Commencement and transitional provisions for the Marriage and Civil Partnership (Minimum Age) Act 2022, which raised the minimum age for marriage and civil partnership to 18. The regulations bring the Act into force on 27th February 2023 and provide transitional rules for existing marriage schedules, civil partnership schedules, and notices issued before that date. They specify when prior notices/schedules become void or remain valid but require parties to wait until both reach 18 before solemnizing the marriage or registration.

Reason

These transitional provisions merely administer the transition from the old minimum age of 16 to the new minimum age of 18 as decided by Parliament. Without this regulation, there would be legal uncertainty about thousands of existing marriage and civil partnership schedules issued before 27th February 2023 — some parties would be in limbo, others might attempt to marry under schedules that should now be void. Deleting this regulation would create confusion, potential fraud, and administrative chaos rather than increase liberty.
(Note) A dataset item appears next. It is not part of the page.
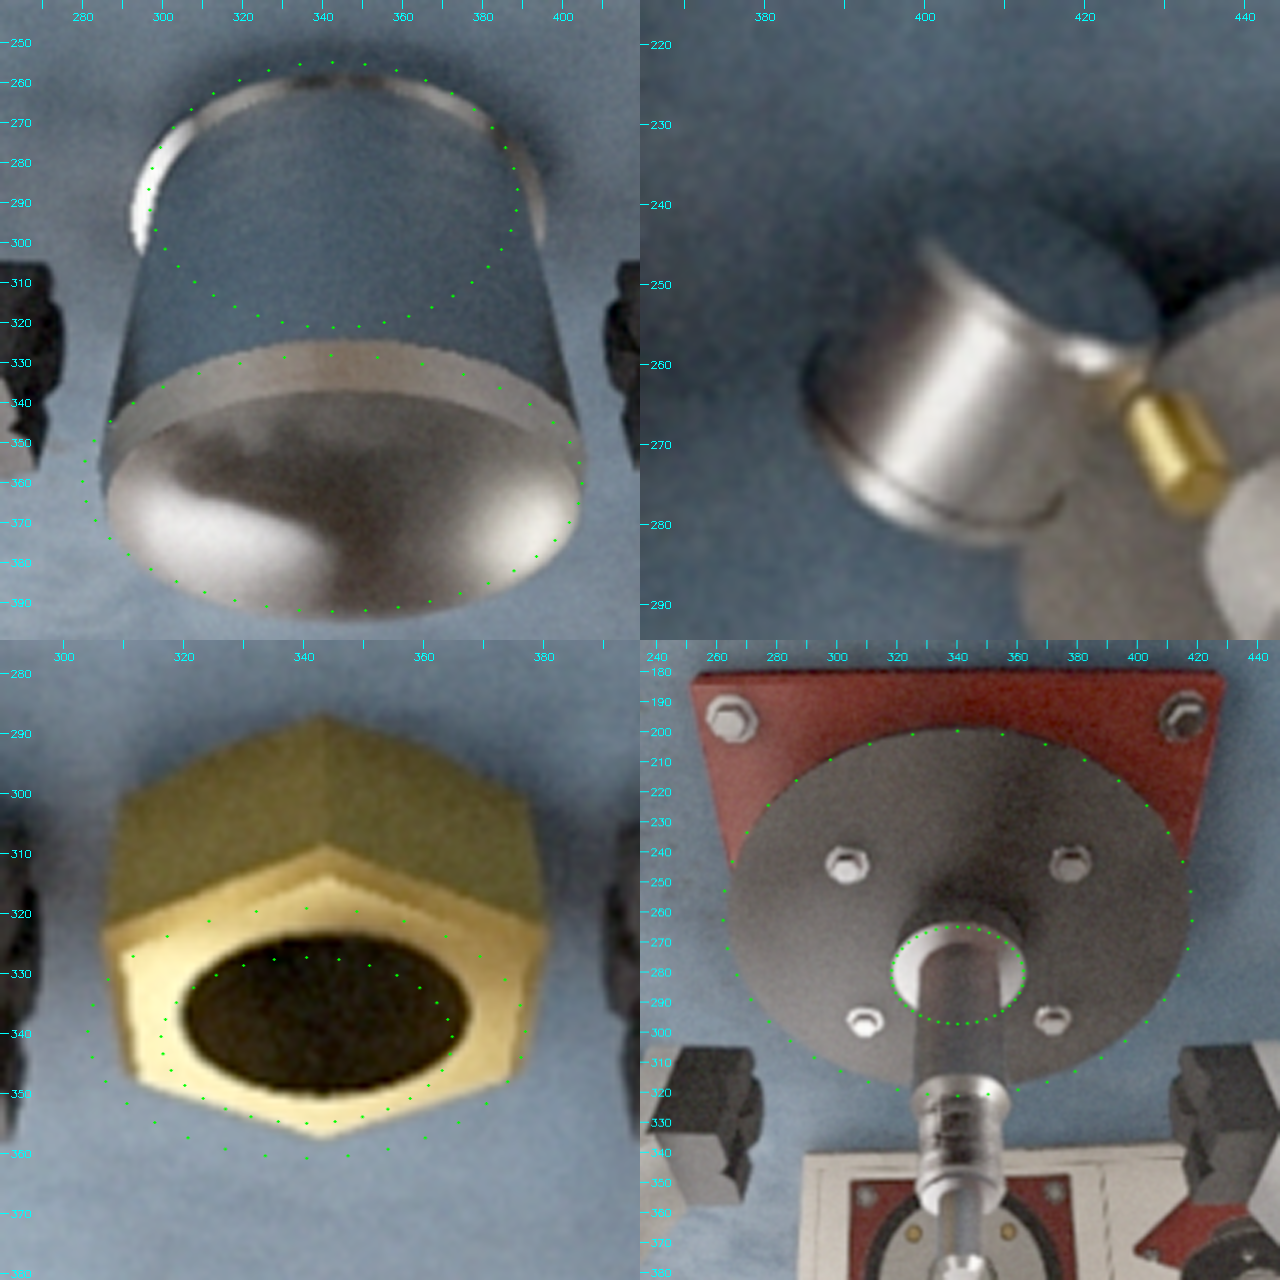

The regulation achieves its administrative purpose (ensuring orderly transition to the new legal regime) in the least restrictive manner possible.

keep The Northern Ireland (Executive Formation etc) Act 2022 (Commencement) Regulations 2023 uksi-2023-89 · 2023
Summary

These are commencement regulations that bring into force on 7th February 2023 certain provisions of the Northern Ireland (Executive Formation etc) Act 2022, specifically sections 6-9 relating to NI ministerial appointment functions, Minister of the Crown appointment functions, Joint UK appointment functions, and associated definitions.

Reason

These are purely procedural commencement regulations with no substantive regulatory burden. They merely establish the date on which already-enacted primary legislation takes effect. Deleting them would create legal uncertainty and governance dysfunction by preventing the appointment provisions from taking effect, without removing any regulatory cost—the substantive provisions remain in the primary Act. Britons would be worse off without functioning governance arrangements in Northern Ireland.

delete The Environmental Targets (Woodland and Trees Outside Woodland) (England) Regulations 2023 uksi-2023-90 · 2023
Summary

These Regulations establish a long-term environmental target requiring at least 16.5% of land in England to be covered by woodland and trees outside woodland by 31st December 2050. The Forestry Commission is tasked with calculating whether this target is met, with a reporting date of 10th November 2051.

Reason

Centrally planned land-use targets like this distort the property market, restrict development rights, and contribute to Britain's housing crisis by artificially constraining land supply. The 16.5% figure is arbitrary rather than economically derived. Such mandates override private landowners' property rights without compensation mechanisms. Market-based approaches (carbon credits, voluntary conservation incentives) and private agreements can achieve woodland expansion more efficiently without government dictates. This regulation exemplifies the bureaucratic, dirigiste approach that has accumulated over decades and is fundamentally incompatible with restoring Britain's dynamism as a free-trading, market-driven economy.